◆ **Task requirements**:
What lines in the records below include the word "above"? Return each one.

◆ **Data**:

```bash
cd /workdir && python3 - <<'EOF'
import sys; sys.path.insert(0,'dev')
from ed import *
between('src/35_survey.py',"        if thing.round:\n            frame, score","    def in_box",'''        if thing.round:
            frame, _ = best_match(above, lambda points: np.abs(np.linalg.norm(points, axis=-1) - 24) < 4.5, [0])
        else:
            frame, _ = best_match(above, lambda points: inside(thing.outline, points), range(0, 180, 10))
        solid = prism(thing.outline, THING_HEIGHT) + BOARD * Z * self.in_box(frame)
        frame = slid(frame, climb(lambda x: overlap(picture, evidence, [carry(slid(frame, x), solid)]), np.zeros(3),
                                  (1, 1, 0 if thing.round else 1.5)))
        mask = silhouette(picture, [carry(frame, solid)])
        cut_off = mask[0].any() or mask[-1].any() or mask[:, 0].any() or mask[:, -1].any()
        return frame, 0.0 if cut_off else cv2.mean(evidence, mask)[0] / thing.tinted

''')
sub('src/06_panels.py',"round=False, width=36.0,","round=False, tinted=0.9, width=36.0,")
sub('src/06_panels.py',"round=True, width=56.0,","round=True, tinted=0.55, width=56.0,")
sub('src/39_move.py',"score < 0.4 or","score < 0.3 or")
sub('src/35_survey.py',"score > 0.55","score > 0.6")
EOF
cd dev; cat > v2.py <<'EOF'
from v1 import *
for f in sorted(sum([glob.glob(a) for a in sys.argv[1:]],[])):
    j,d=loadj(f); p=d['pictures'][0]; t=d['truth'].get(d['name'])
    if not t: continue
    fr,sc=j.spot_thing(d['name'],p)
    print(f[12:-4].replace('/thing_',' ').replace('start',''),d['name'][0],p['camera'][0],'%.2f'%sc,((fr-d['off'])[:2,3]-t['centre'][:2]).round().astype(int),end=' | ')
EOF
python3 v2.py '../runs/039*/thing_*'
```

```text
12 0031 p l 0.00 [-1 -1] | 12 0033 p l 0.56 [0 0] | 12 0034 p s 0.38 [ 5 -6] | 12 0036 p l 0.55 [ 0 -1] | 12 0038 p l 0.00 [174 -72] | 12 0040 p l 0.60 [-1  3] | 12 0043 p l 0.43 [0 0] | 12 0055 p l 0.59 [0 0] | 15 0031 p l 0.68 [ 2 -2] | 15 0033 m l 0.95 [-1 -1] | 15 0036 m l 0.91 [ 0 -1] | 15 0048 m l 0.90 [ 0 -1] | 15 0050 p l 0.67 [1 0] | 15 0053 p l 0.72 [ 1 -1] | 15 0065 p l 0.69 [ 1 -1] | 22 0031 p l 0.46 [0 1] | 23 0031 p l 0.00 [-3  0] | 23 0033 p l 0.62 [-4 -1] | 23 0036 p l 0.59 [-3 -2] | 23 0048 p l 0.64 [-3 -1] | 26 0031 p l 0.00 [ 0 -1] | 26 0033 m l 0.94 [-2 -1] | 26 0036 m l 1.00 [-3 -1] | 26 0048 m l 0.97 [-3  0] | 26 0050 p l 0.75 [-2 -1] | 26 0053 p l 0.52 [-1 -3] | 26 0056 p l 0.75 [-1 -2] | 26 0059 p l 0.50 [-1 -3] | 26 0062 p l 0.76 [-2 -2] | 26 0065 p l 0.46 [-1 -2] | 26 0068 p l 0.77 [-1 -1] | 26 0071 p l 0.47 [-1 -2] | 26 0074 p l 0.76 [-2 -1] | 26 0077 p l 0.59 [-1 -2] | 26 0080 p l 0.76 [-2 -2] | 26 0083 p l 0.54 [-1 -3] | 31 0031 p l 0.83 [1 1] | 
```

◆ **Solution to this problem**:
            frame, _ = best_match(above, lambda points: np.abs(np.linalg.norm(points, axis=-1) - 24) < 4.5, [0])
            frame, _ = best_match(above, lambda points: inside(thing.outline, points), range(0, 180, 10))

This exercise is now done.